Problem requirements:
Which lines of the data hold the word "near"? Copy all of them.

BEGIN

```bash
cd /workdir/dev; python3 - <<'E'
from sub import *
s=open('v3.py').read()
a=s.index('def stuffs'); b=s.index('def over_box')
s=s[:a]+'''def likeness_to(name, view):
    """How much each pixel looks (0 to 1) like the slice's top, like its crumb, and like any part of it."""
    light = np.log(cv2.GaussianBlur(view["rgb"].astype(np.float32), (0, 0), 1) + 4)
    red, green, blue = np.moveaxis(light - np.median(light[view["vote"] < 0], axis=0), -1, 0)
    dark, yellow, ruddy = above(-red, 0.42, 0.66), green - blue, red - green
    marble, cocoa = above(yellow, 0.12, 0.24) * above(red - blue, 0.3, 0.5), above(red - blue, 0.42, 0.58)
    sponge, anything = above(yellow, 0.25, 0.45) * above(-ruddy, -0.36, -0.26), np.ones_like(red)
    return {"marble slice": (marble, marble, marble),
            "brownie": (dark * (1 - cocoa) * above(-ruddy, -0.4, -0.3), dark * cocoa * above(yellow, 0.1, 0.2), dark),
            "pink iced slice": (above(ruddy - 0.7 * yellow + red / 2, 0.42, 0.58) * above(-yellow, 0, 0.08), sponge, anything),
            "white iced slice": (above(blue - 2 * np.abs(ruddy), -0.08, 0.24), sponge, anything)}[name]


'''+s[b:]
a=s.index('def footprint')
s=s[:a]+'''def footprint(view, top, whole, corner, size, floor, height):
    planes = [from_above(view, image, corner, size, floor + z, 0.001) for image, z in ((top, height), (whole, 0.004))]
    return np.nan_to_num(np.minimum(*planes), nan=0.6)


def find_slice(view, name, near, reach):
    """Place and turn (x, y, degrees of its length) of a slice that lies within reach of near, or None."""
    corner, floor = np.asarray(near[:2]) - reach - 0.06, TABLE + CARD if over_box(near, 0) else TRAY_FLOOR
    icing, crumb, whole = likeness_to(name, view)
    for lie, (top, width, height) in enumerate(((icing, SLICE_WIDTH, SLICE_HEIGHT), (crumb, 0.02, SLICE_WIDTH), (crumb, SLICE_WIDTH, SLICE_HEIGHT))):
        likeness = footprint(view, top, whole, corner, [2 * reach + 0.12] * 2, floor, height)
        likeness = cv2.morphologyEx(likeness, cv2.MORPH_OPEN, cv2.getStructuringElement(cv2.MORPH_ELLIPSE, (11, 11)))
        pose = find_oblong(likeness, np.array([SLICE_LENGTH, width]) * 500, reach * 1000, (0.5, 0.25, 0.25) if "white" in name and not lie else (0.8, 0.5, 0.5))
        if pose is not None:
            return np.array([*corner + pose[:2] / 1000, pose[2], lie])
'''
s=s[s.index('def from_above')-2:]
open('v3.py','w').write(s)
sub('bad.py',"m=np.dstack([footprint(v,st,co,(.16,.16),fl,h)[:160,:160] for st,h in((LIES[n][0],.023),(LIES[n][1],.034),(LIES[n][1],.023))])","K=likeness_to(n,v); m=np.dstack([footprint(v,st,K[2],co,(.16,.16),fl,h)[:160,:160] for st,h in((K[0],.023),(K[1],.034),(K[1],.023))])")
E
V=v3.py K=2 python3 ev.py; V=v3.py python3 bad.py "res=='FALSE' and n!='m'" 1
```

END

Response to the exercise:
def find_slice(view, name, near, reach):
    """Place and turn (x, y, degrees of its length) of a slice that lies within reach of near, or None."""
    corner, floor = np.asarray(near[:2]) - reach - 0.06, TABLE + CARD if over_box(near, 0) else TRAY_FLOOR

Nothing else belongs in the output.